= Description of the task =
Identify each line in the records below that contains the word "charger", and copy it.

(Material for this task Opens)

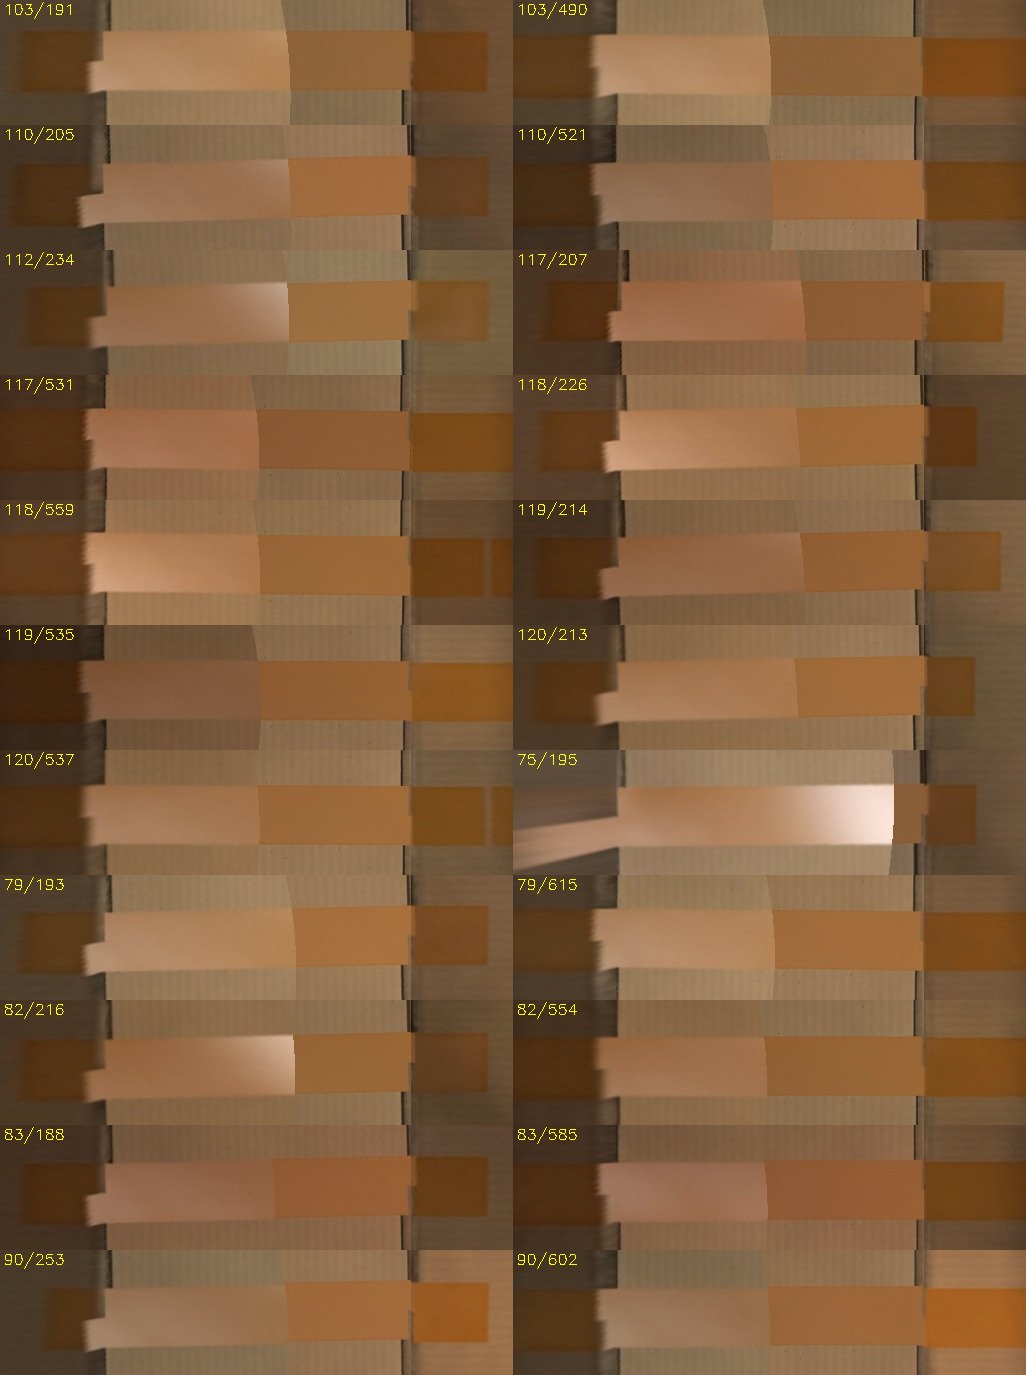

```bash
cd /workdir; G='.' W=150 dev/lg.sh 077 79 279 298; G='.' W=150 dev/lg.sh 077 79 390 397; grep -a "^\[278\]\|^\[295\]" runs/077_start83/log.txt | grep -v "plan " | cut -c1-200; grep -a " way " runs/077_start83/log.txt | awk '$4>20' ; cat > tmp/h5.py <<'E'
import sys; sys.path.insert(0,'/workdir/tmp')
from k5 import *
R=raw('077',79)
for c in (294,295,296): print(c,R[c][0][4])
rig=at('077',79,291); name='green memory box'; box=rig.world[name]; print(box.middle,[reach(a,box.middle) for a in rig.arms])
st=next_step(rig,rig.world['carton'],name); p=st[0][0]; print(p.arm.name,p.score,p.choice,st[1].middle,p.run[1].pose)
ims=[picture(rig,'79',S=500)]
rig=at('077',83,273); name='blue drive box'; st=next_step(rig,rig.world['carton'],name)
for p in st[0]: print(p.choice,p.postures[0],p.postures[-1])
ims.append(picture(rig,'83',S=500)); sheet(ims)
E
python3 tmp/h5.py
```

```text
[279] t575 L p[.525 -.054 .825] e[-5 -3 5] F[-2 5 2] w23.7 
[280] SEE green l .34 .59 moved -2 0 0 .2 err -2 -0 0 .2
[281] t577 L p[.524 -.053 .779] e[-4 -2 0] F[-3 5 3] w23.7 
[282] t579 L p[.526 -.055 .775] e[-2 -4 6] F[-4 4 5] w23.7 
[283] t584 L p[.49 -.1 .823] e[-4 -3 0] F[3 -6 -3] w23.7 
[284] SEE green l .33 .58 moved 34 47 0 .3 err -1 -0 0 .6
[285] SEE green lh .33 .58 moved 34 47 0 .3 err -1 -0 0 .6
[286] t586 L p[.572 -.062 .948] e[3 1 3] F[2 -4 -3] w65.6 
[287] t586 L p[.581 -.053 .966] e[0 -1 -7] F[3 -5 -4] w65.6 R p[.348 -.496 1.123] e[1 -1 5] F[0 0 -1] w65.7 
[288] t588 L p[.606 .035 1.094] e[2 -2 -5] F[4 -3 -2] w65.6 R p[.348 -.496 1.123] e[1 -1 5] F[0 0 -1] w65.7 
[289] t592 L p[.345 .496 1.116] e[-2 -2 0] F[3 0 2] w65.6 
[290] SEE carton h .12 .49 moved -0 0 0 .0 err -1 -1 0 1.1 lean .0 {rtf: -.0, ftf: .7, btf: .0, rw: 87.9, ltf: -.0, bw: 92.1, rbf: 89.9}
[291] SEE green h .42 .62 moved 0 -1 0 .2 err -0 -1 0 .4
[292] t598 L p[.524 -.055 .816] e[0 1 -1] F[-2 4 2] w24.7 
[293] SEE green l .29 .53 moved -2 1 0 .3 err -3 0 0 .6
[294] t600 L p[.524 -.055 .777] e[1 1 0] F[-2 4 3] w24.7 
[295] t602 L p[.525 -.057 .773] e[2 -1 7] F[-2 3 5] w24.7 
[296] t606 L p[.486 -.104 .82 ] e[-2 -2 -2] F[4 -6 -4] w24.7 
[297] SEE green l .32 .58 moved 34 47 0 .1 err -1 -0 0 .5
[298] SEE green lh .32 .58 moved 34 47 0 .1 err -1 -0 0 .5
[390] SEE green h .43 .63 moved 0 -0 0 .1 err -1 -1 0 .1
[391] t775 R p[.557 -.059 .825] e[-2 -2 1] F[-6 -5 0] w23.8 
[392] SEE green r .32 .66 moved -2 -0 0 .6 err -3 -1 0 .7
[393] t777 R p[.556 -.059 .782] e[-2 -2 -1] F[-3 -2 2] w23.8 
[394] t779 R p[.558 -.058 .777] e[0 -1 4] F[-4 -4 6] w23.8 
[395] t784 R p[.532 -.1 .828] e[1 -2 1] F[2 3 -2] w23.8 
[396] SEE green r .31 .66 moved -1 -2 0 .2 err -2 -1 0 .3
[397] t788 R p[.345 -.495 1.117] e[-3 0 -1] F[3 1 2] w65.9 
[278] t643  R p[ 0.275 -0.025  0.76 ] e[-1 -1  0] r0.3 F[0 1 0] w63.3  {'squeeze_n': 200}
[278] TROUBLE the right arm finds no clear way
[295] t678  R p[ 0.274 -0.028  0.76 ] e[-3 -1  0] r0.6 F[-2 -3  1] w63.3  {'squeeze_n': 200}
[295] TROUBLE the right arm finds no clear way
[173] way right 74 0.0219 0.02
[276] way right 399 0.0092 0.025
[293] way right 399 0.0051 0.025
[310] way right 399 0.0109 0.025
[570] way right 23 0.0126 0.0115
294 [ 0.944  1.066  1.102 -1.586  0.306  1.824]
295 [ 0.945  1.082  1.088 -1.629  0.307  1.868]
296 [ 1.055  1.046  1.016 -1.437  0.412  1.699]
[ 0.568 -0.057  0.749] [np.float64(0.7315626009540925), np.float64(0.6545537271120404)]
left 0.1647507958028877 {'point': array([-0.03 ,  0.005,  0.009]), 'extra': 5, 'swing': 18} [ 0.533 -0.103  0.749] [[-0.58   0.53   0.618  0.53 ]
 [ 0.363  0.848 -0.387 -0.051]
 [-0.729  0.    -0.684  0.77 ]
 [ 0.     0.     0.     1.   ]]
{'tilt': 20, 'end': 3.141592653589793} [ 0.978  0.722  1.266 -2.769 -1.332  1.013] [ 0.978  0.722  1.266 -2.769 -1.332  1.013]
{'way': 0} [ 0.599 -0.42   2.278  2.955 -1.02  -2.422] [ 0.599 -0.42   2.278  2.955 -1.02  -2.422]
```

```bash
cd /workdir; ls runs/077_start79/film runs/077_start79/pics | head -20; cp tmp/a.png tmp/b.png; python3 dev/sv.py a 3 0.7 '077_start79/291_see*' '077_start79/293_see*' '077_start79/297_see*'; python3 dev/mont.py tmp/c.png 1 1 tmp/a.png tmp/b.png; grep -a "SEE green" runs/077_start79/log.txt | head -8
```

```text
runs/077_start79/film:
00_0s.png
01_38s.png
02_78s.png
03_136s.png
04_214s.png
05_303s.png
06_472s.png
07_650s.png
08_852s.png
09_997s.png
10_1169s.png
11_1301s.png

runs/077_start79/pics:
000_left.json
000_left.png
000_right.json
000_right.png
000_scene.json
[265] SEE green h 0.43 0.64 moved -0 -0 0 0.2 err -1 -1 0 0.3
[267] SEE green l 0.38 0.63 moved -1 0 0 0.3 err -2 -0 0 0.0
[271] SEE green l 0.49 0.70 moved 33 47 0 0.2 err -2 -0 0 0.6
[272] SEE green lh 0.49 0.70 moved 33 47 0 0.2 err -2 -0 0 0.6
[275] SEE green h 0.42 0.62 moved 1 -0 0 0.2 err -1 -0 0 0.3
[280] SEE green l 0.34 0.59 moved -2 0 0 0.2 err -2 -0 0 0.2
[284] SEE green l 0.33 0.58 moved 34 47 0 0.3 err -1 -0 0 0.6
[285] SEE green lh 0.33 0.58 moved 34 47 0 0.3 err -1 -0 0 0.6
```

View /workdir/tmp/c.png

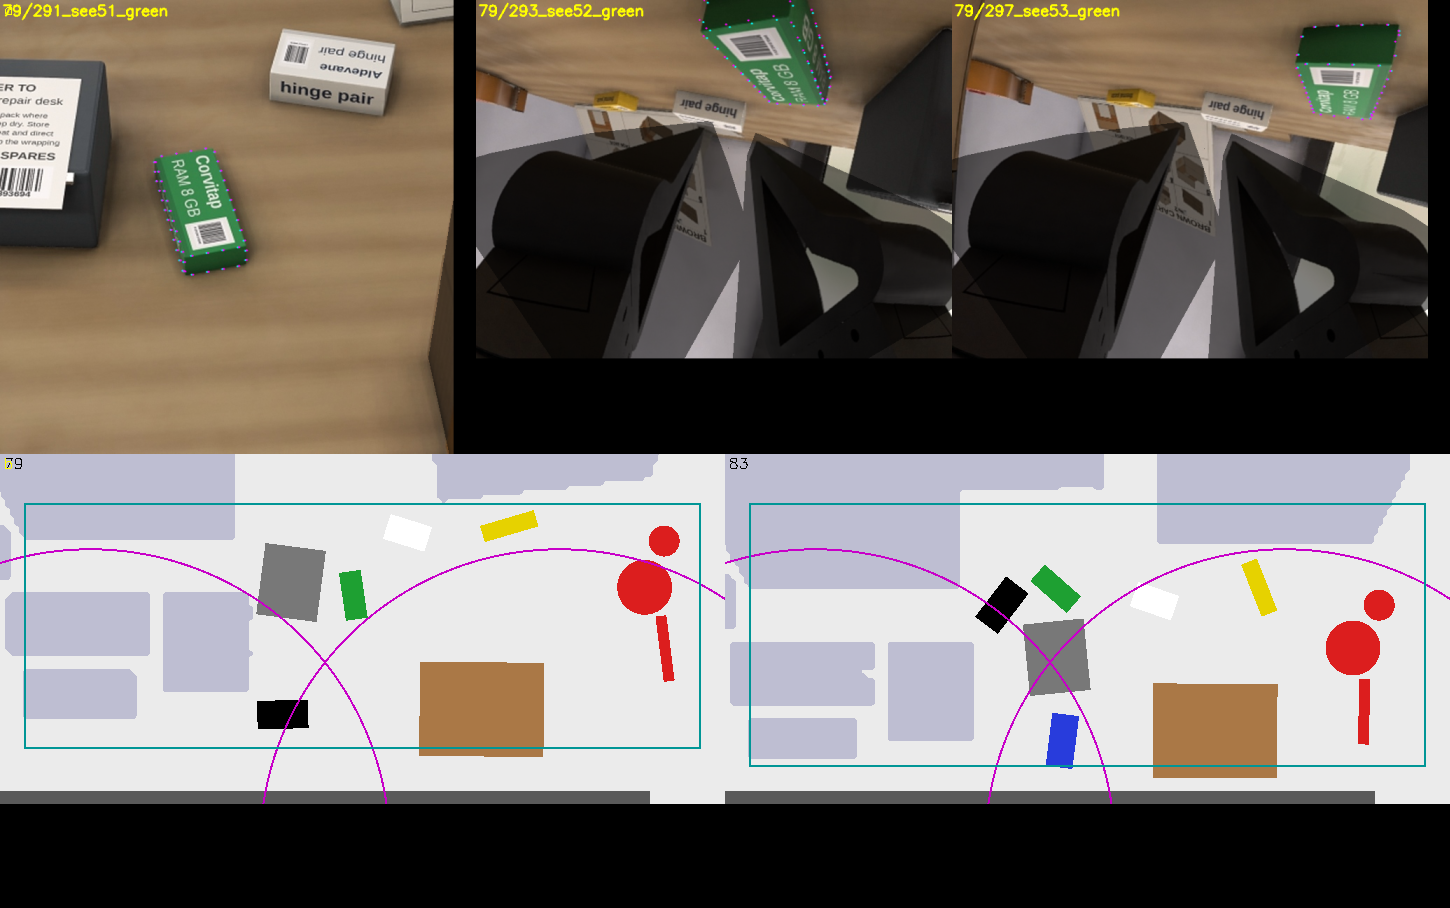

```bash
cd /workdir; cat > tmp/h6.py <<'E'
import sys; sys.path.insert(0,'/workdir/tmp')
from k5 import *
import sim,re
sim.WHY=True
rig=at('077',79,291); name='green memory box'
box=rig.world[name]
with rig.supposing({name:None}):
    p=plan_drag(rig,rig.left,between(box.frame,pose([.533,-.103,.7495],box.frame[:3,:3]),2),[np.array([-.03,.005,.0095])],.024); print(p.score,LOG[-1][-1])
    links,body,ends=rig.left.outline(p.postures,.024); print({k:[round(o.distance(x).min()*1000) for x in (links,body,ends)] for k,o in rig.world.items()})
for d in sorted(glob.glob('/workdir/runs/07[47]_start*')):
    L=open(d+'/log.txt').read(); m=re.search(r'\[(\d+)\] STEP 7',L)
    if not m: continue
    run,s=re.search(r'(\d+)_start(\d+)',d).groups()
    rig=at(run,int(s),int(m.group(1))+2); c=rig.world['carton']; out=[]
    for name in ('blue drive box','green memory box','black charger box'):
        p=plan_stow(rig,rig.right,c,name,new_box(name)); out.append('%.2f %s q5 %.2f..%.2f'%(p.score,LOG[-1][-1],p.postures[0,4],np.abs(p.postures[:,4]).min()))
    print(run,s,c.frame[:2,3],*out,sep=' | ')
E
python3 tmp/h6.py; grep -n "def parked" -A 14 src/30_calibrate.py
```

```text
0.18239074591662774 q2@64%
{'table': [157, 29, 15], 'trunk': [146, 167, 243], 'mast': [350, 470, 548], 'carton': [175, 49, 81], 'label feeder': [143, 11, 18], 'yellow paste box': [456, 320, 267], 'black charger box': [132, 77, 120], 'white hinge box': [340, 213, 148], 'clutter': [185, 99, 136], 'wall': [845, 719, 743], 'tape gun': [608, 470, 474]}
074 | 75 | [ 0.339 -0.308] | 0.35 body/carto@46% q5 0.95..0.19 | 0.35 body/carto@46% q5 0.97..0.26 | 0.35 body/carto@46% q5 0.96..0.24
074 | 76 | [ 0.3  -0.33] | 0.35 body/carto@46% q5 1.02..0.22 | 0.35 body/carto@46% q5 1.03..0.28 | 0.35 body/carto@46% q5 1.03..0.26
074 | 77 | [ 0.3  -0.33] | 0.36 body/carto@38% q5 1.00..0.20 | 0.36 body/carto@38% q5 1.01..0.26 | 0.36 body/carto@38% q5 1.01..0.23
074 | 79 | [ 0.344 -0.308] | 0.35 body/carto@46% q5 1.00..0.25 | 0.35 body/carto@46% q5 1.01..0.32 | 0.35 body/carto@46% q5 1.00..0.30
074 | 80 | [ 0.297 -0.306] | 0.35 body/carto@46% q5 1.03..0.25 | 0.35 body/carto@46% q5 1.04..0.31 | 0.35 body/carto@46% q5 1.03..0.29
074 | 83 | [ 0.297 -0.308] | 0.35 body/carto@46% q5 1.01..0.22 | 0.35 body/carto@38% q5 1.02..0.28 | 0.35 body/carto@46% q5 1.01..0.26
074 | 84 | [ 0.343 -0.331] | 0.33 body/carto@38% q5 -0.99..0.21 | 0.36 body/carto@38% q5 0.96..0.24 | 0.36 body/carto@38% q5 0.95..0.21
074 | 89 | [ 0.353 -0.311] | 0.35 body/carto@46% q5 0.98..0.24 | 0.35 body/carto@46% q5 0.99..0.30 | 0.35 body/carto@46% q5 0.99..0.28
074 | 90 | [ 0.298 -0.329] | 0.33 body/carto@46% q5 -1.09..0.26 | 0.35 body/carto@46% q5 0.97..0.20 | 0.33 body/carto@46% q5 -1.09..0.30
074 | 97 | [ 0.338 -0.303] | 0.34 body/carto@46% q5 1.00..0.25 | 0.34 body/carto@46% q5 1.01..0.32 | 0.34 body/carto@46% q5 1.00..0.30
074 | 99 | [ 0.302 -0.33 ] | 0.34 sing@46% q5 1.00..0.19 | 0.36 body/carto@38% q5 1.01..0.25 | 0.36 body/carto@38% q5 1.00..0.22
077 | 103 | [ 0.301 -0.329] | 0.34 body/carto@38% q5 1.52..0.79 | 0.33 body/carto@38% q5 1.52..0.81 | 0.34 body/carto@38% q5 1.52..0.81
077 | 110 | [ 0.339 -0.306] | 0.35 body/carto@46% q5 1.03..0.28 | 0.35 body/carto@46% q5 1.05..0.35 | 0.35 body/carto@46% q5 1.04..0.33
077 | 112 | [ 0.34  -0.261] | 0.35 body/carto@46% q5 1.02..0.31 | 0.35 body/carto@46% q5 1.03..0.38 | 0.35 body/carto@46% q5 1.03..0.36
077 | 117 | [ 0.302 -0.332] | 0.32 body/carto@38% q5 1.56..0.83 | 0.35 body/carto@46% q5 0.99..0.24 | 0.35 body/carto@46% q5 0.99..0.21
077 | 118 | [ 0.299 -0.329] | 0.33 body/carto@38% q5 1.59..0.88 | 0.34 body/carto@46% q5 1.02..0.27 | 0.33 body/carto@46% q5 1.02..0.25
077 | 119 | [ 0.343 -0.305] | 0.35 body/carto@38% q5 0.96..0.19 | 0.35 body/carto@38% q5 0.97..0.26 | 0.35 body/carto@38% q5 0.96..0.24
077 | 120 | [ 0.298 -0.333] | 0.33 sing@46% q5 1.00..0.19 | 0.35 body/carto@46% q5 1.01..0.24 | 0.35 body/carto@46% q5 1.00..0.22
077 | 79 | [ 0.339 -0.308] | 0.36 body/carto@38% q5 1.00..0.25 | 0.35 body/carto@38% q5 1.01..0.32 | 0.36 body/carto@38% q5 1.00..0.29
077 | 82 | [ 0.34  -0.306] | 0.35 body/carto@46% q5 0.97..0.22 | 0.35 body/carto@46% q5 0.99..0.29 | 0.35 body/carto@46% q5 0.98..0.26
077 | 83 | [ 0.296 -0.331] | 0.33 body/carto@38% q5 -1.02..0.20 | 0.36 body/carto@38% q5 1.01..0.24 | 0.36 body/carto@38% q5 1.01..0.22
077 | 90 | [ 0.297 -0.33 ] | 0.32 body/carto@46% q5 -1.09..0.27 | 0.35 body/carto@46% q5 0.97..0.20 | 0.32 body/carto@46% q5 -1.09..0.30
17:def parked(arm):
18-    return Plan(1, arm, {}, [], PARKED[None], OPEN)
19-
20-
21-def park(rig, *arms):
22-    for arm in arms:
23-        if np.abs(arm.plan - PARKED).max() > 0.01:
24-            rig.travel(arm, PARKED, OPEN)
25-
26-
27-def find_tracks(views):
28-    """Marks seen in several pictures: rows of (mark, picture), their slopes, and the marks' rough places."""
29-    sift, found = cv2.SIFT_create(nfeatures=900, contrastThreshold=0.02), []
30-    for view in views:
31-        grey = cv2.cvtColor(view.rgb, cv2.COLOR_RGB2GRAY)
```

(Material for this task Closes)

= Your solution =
    for name in ('blue drive box','green memory box','black charger box'):
{'table': [157, 29, 15], 'trunk': [146, 167, 243], 'mast': [350, 470, 548], 'carton': [175, 49, 81], 'label feeder': [143, 11, 18], 'yellow paste box': [456, 320, 267], 'black charger box': [132, 77, 120], 'white hinge box': [340, 213, 148], 'clutter': [185, 99, 136], 'wall': [845, 719, 743], 'tape gun': [608, 470, 474]}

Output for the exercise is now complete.